Dice Riccardo Terzi, en el texto corto, denso y contundente que ha recibido
calurosa acogida en las páginas de este blog, que nos encontramos ante una
inequívoca crisis política del sistema: Democrazia e
partecipazione nella crisi del sistema político
Se refiere a Italia y a la Toscana ,
pero lo dice desde la conciencia de que la situación en su país y en su región
es trasplantable, sin forzar lo más mínimo la analogía, a otras y muy diversas
latitudes. Las páginas que firma Terzi son, por otra parte, no una elaboración
individual, sino la presentación e introducción de una investigación llevada a
cabo conjuntamente por el Istituto di Ricerche Economiche e Sociali (Ires) de la Toscana , la Universidad de Florencia y la Cgil. La globosfera
de Parapanda sin duda estará atenta a la difusión, en su momento, del texto
completo de esa investigación más extensa.

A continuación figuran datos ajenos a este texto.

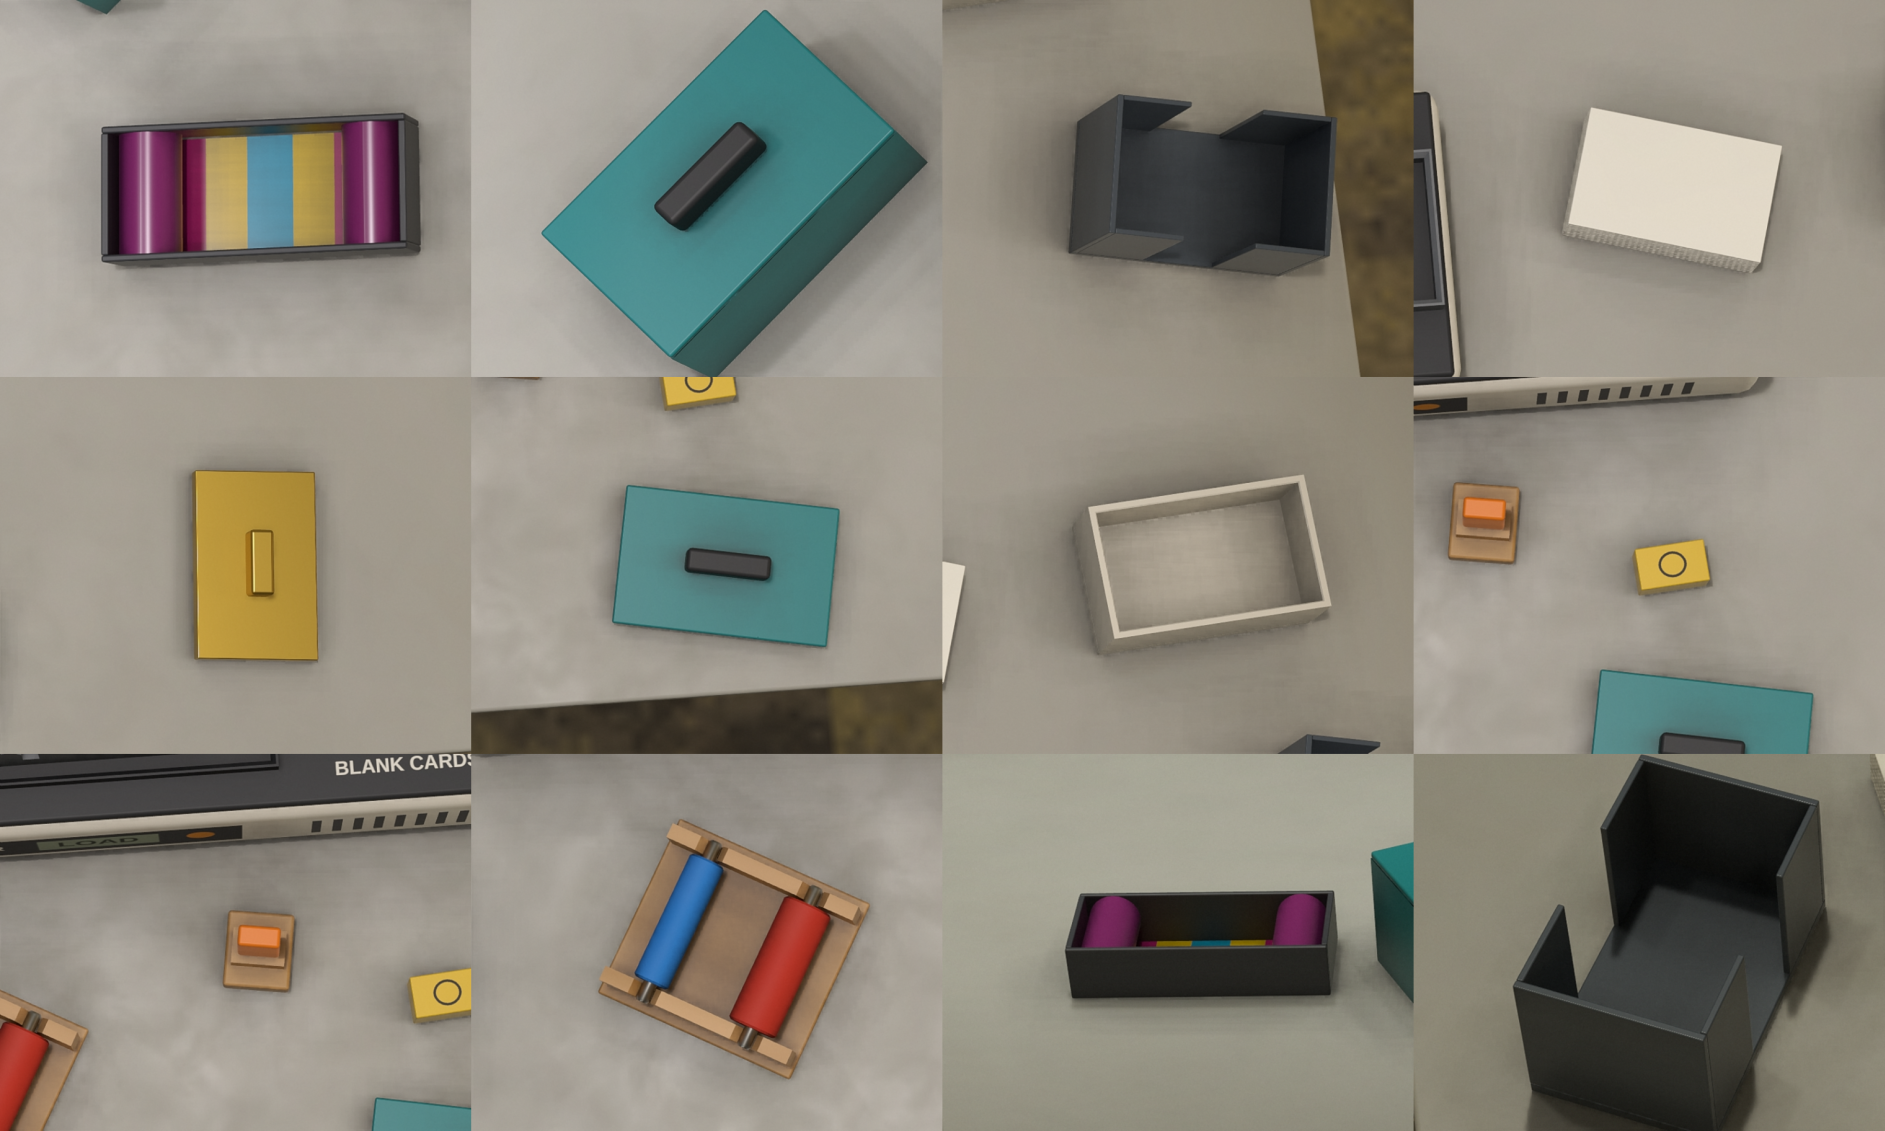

No hace falta insistir mucho en calificar y caracterizar
la crisis que padecemos: las noticias prácticamente diarias en los medios de
comunicación acumulan prueba sobre prueba de una situación de parálisis, de
falta de ideas y de proyectos, de una clase dirigente política y financiera
enquistada en sus privilegios, corrupta y arrogante. No han faltado en los
últimos años, señala Terzi, esfuerzos generosos para salir del cenagal. Pero es
un hecho que quien ha vencido en todos los casos ha sido el cenagal.
En los últimos años la democracia representativa ha sido
puesta en cuestión desde tres grandes frentes, que han tratado de colocarla
“bajo tutela” en nombre de tres distintas autoridades de rango superior.
La religión ha sido el primer frente: en realidad lo ha
sido desde hace ya siglos. Obispos, imanes y rabinos coinciden en considerar la
democracia como un artificio tolerable sólo en la medida en que no contradice
ni estorba las normas de vida emanadas de la divinidad que ellos representan.
Cuando la moral ciudadana viene a chocar con la moral de la religión dominante
en un país, se producen en la vida democrática de éste toda clase de presiones
indirectas o directas, e interferencias de diversas magnitudes. Incluso muy
graves.
Con todo, poca cosa son las interferencias religiosas al
lado de las económicas y financieras. Todo el sistema democrático queda en
suspenso cuando se trata de plegarse al imperio de los mercados y a seguir las
normas de actuación emanadas de la llamada “troika”. Tal es el miedo entonces a
que los parlamentos se “equivoquen” y voten en contra de lo que es
ineluctablemente necesario hacer según el pensamiento único, que los poderes
ejecutivos soslayan la confrontación en las cámaras y legislan de tapadillo por
decreto. Incluso cuando se hace necesario tocar la “intocable” Constitución.
El tercer ataque a la normalidad democrática viene del
populismo plebiscitario. Ante el líder que se erige en el portavoz privilegiado
de una comunidad, sea esta nacional, supranacional, de nacionalidad, región o
municipio, no valen las instituciones establecidas, y el pueblo puteado,
olvidado y ninguneado durante largos años, emerge de pronto como la única
opción capacitada para validar, con su voto o más a menudo con su simple presencia,
las pretensiones del dirigente carismático.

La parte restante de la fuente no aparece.